Dal primo agosto, saranno 169 mila le prime famiglie che dovranno rinunciare al sussidio. Le altre dovranno farlo entro il 31 dicembre

Oggi potrebbe definirsi il giorno del crash-test: si comincerà a misurare l’impatto dell’addio al Reddito di Cittadinanza. C’è chi ha annunciato manifestazioni e proteste e il governo ha allertato le Prefetture per garantire l’ordine pubblico.

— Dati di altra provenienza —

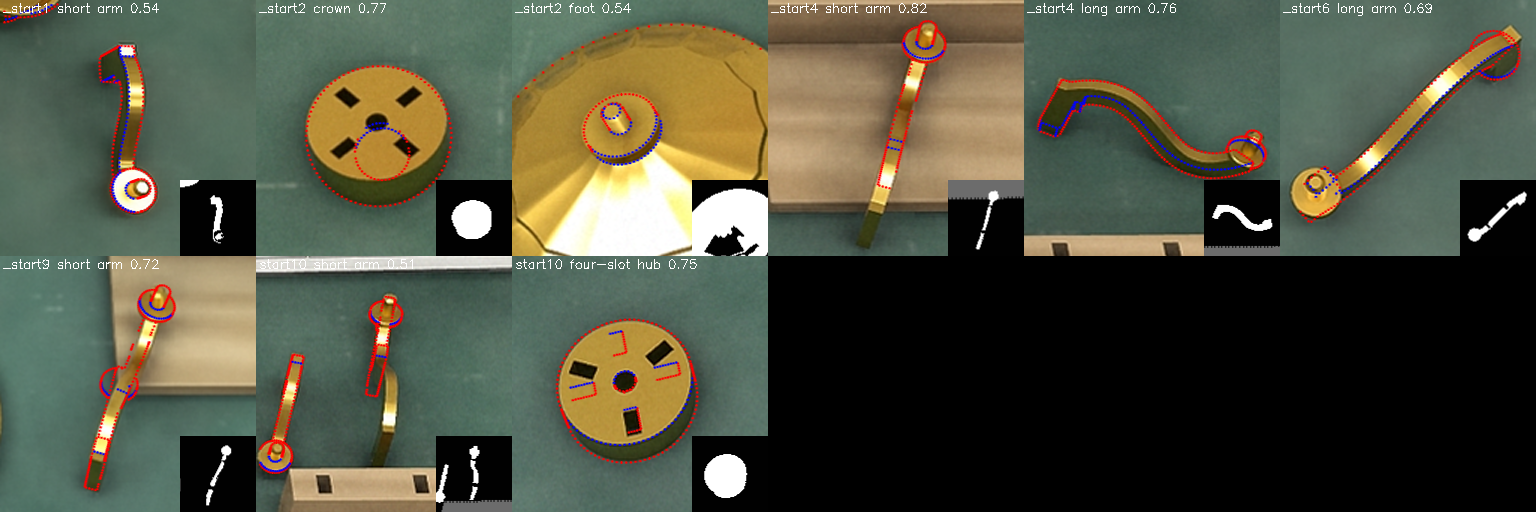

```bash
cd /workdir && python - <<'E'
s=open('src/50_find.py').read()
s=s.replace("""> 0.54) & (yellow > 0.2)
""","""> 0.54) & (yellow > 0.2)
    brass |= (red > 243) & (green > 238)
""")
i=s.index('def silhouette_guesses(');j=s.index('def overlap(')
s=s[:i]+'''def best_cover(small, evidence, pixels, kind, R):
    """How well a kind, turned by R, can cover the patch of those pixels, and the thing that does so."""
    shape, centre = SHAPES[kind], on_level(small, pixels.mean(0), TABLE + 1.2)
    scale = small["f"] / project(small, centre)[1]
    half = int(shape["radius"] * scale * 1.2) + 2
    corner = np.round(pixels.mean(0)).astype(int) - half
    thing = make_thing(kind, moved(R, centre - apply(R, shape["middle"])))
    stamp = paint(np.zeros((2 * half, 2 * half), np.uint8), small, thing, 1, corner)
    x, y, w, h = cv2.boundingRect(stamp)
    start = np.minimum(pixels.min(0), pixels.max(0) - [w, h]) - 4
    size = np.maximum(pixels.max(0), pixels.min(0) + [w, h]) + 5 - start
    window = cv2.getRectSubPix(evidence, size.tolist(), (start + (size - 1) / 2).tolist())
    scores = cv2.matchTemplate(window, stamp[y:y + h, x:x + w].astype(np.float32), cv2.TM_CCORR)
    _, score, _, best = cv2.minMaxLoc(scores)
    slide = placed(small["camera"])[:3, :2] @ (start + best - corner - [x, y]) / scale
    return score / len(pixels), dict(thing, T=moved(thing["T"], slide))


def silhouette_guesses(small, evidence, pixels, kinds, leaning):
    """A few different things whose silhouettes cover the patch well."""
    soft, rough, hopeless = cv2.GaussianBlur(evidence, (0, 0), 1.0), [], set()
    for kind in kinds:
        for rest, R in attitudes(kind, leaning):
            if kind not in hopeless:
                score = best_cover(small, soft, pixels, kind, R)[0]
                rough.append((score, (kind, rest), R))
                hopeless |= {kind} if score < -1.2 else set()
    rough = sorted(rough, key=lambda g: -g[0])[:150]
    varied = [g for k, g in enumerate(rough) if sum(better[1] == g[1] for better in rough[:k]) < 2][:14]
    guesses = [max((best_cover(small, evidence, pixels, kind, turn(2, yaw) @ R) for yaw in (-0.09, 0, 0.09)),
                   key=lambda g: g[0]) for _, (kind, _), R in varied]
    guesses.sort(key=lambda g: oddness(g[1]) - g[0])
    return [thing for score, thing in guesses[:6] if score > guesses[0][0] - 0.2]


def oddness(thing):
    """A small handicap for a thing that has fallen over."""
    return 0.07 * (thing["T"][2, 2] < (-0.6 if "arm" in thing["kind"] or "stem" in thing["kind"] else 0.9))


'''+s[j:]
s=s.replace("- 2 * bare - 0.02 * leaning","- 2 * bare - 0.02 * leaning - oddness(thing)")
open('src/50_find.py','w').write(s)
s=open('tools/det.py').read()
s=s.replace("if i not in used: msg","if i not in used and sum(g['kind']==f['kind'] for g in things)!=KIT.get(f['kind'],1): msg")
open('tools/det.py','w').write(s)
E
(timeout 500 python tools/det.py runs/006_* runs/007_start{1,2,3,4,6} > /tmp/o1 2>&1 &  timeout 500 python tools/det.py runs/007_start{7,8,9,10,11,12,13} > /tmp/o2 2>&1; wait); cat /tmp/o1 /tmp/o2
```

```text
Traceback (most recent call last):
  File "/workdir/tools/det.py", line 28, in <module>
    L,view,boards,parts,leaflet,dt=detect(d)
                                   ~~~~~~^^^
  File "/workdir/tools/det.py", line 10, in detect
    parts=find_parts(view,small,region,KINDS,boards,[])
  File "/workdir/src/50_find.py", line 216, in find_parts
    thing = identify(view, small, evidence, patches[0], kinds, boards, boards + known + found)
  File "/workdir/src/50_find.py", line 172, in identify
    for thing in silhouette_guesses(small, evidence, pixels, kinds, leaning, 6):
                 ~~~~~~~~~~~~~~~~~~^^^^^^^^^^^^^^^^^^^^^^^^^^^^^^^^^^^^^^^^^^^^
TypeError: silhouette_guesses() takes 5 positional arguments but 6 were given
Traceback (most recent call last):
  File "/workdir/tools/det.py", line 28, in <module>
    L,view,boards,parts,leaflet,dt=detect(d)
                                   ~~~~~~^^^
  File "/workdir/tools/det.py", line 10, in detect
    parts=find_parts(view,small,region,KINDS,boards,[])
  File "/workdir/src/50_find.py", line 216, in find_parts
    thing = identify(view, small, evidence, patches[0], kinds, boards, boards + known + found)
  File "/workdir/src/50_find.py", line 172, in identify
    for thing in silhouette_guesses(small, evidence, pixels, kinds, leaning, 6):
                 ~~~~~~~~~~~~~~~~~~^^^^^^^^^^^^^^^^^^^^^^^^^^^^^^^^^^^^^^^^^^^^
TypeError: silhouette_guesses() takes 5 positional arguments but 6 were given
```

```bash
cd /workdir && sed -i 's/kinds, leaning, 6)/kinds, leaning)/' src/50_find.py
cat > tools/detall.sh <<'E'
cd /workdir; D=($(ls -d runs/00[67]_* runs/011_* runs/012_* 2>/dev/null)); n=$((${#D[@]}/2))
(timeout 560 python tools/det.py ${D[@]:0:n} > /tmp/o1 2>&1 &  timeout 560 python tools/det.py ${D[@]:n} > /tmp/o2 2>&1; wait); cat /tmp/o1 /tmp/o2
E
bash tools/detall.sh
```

Ma tant’è: da domani si cambia registro. Il sussidio varato dal Conte 1 è destinato ad essere rimodulato e sostituito.

Intanto, già venerdì scorso, 169 mila percettori si sono visti arrivare un sms da parte dell’Inps che comunicava loro il blocco del sostegno. Ma con quale motivazione? Le nuove regole escludono dal beneficio i nuclei familiari che non hanno disabili, minori o over 60.

La provincia più colpita dal taglio è quella di Napoli con 21.507 assegni in meno. Seguono Roma (12.225), Palermo (11.573), Catania (8.974), Caserta (7.635), Cosenza (5.234), Salerno (4.806), Torino (4.615), Messina (3.937), Reggio Calabria (3.714) e Milano (3.278).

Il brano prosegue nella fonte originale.